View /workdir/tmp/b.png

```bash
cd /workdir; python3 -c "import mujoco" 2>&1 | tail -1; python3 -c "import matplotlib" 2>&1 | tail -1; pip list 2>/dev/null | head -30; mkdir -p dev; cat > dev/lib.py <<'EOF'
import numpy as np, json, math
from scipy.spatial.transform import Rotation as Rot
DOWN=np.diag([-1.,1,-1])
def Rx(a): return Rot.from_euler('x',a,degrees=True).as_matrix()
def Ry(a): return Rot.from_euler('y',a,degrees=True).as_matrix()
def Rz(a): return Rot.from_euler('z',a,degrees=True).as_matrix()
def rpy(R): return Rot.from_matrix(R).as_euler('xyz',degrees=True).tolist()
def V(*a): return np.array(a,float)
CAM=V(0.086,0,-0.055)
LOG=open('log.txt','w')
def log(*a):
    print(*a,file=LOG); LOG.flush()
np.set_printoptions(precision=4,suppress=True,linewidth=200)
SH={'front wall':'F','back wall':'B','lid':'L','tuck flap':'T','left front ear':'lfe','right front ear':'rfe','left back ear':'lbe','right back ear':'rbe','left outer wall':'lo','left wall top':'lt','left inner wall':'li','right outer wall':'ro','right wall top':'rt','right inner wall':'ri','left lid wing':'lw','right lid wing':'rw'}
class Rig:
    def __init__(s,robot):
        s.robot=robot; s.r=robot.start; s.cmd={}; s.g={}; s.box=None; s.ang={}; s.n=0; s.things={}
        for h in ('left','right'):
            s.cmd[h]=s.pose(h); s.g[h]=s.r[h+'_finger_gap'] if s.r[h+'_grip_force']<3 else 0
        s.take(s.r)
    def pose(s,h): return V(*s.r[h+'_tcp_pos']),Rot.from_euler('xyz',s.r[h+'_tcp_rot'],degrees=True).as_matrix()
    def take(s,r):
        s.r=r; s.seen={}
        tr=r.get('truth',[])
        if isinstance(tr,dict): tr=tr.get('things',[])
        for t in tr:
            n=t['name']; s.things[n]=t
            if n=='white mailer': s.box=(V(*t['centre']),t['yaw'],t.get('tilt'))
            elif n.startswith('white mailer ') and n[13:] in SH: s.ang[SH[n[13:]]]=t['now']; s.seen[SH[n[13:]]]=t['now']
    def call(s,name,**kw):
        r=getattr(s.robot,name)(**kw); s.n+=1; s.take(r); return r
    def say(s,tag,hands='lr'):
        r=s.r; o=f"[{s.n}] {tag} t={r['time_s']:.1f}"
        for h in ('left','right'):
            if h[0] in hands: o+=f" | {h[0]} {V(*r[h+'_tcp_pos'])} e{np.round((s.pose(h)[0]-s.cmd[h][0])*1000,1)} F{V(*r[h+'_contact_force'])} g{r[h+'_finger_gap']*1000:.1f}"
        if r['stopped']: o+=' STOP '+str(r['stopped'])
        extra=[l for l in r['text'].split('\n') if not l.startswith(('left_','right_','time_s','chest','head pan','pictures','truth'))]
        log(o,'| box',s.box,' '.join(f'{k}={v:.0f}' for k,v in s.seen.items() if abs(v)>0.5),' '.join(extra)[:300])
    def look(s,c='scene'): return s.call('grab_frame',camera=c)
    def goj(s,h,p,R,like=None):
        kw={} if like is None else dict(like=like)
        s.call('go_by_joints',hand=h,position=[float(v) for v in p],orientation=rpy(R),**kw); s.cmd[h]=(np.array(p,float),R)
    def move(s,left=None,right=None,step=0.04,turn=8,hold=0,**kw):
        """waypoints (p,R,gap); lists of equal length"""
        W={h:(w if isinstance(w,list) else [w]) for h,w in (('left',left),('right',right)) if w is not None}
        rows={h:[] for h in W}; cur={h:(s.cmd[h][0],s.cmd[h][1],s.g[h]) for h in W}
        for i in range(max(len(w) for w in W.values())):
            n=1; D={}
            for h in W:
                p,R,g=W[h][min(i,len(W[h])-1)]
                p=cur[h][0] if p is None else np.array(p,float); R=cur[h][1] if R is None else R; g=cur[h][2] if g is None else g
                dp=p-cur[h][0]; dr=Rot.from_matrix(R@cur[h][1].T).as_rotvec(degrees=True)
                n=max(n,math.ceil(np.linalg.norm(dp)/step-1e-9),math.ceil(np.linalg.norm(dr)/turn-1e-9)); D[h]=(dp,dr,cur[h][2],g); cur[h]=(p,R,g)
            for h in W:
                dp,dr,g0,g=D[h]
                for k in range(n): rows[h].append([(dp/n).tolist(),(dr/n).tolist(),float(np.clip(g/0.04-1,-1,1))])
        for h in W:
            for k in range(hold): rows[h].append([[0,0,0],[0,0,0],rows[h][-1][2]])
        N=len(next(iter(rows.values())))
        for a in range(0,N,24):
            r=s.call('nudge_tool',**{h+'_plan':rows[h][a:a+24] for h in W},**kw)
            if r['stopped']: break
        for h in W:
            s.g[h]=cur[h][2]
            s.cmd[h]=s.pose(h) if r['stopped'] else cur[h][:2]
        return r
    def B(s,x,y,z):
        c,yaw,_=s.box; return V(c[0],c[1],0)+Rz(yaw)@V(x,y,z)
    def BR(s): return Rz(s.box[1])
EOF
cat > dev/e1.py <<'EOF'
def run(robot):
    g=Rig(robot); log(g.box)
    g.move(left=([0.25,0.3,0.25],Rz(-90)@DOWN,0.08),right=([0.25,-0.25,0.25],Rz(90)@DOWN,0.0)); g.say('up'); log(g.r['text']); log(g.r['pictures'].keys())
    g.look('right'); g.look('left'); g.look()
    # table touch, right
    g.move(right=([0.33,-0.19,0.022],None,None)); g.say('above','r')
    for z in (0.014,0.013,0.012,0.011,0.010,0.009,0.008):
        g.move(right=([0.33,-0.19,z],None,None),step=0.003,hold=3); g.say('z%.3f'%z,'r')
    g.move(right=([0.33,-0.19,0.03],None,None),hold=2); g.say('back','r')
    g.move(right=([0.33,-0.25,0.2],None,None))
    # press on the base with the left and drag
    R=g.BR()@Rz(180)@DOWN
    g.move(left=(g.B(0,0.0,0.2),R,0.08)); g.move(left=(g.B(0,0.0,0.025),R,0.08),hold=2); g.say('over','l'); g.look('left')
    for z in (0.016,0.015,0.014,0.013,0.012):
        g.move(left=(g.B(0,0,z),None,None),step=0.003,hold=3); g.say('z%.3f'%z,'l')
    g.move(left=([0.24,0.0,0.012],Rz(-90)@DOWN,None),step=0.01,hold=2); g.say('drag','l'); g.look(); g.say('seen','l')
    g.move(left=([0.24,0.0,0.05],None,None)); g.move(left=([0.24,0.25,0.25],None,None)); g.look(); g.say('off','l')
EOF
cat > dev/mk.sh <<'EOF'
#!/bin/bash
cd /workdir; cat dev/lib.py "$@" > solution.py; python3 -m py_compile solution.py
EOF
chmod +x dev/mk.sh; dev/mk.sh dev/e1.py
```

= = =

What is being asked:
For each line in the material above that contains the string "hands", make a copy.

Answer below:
    def say(s,tag,hands='lr'):
            if h[0] in hands: o+=f" | {h[0]} {V(*r[h+'_tcp_pos'])} e{np.round((s.pose(h)[0]-s.cmd[h][0])*1000,1)} F{V(*r[h+'_contact_force'])} g{r[h+'_finger_gap']*1000:.1f}"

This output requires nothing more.